Un diverticolo? Io so che cosa è un diverticolo. È – nei meandri del nostro corpo, pieno di passaggi, di canali e di condotti – una specie di quei posti, che nelle nostre città sono indicati col cartello: «Strada senza uscita». Posti, i quali hanno la caratteristica che, se ci si infilano due o tre macchine, nessuna di loro riesce più a far manovra, e si determina un ingorgo.

Tuttavia al momento non pensai al significato tecnico della parola. Mi colpì invece il suono. «Diverticolo, diverticolo!» Sì, io sto effettivamente scrivendo in questi giorni un articolo. Ma che cosa c’entra l’articolo con la mia pancia? L’articolo pretenderebbe di essere divertente. Dunque divertentearticolo: contratto in diverticolo. Ma anche spettacolo; perché pure di uno spettacolo mi debbo occupare. Tutto questo mi passò per la mente come in un lampo. E io mi trovai subito dopo di fronte alla dura realtà delle purghe, dei lavacri intestinali, del clisma opaco, del lettino duro collocato sotto l’apparecchio radiologico e radiografico.

Fui però compensato. Il radiologo continuava ad esclamare: «Ma che bell’intestino! Che bell’intestino! Lo avessi così io! Un intestino da uomo di quarant’anni sano. E poi vede come è elastico, e si ritrae quando la maggior parte del bario è stata espulsa! Ecco qui il cieco, qui il colon ascendente, il trasverso, e poi il sigma».

Mi fece vedere le lastre. E a momenti me le offrì perché le incorniciassi e tappezzassi con esse il mio studio.

Trovai la cosa esagerata. Ma le lastre me le presi, quale documento che la mia nonna materna aveva in fondo ragione.

Poi però ci meditai sopra.

Sì. Come mai è fatto questo nostro corpo? I singoli organi visti nelle lastre sembrano tanti animali a se stanti. Che funzionano per conto loro, con una certa autonomia.

Già: in ogni minuscola parte di materia vivente, c’è tutto un mondo. E forse il nostro mondo, quello grande, è a sua volta un piccolo elemento di un organismo ancora maggiore.

Ah vecchio Leibniz, fantasioso e geniale! Da tanto tempo non pensavo a te! Ma ora nel vedere quel serpentello bianco, che è poi il mio intestino, l’impulso a prolungare la immaginazione mi prende. E mi si affaccia la tentazione di questa discesa nell’infinitesimo non raggiungibile mai, e della risalita verso un infinito senza confini, e dilatabile oltre ogni nostra volontà.

So bene che il giocattolo della metafisica è stato definitivamente rotto e distrutto da Kant.
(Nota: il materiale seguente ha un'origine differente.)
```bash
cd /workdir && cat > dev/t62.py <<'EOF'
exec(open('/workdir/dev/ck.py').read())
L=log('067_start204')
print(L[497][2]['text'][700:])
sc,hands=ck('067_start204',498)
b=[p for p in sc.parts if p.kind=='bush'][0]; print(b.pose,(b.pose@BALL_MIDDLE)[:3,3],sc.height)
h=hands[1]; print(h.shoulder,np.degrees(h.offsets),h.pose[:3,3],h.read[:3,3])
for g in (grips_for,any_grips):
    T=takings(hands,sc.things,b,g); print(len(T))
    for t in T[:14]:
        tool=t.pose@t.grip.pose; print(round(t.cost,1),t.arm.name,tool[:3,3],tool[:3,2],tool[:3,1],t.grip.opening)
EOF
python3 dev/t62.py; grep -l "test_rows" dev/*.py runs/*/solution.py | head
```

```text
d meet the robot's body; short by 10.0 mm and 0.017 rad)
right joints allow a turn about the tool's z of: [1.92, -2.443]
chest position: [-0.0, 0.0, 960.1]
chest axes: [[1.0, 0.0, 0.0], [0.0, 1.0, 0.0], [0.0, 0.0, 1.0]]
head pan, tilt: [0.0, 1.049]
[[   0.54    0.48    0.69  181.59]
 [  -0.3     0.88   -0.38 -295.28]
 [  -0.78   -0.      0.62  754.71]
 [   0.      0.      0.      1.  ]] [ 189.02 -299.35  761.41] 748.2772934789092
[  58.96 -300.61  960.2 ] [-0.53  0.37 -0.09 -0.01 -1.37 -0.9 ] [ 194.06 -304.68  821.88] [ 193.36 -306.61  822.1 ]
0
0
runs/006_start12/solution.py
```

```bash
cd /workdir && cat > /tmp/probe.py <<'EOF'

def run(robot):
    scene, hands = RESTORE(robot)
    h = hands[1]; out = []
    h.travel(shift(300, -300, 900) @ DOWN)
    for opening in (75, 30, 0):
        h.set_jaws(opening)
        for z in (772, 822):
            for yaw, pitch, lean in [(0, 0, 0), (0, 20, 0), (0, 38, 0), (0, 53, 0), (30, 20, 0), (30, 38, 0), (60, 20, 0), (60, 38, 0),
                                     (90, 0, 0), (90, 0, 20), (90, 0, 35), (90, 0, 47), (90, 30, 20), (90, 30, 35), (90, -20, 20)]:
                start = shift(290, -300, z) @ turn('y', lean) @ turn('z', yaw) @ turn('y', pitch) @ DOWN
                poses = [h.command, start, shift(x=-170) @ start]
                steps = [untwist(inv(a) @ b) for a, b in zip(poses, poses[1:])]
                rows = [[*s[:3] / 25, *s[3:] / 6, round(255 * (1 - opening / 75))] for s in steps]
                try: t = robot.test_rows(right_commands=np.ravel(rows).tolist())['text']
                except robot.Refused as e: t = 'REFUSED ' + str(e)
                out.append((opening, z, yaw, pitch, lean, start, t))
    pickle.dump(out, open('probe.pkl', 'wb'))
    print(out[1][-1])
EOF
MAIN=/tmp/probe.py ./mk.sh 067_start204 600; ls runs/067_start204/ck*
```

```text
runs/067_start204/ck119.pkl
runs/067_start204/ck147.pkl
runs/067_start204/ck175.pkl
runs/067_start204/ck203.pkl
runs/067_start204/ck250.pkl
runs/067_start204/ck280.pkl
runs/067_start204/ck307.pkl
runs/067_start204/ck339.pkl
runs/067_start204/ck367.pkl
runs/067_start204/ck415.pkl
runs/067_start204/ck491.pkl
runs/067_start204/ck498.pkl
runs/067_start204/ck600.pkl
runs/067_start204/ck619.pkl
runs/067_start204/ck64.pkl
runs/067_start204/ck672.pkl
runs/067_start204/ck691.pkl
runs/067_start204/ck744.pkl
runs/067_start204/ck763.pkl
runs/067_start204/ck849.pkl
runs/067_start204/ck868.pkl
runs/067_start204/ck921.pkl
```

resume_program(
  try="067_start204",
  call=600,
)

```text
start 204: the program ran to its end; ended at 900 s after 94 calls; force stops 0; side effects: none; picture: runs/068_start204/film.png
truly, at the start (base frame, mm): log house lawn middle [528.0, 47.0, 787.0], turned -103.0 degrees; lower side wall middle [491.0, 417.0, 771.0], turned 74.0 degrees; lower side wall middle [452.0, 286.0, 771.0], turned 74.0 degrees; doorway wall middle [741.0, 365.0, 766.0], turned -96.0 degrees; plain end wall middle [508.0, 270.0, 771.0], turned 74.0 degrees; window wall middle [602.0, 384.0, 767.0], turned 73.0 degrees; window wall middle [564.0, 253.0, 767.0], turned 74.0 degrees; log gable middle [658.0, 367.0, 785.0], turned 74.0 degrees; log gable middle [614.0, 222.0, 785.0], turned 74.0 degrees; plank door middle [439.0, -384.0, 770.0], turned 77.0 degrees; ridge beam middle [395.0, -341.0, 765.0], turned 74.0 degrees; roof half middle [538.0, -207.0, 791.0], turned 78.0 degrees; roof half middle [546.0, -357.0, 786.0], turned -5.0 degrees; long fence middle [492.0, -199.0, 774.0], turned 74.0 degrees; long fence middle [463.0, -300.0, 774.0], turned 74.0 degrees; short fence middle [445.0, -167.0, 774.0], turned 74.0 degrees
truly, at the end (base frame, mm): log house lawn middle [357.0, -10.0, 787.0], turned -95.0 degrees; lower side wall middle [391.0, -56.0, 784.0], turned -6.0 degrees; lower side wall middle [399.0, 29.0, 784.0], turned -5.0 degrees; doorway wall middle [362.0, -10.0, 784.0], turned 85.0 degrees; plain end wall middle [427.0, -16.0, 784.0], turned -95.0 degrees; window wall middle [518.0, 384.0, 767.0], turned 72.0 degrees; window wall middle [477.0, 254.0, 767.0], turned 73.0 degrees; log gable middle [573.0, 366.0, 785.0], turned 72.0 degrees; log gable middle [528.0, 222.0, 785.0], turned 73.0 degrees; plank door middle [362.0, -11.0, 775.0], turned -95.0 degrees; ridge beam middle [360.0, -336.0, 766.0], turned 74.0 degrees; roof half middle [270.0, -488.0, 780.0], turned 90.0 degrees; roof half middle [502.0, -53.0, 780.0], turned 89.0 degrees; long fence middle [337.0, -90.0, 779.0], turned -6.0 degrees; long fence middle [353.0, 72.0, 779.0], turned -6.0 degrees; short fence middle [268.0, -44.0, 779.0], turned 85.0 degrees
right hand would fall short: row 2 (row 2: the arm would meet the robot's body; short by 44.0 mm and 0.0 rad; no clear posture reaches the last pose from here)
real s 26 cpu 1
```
Per sempre.

Ma per un attimo le lastre del mio intestino mi hanno fatto ancora sognare il mondo vivente che, secondo Leibniz, va dalla entità più minuscola a quella senza confini, sempre ripetendosi e rispecchiandosi. E sono rimasto così ancora una volta incantato di fronte alla folle fantasia di questo grande pensatore, che ci ha insegnato a maneggiare col calcolo gli infiniti e gli infinitesimi.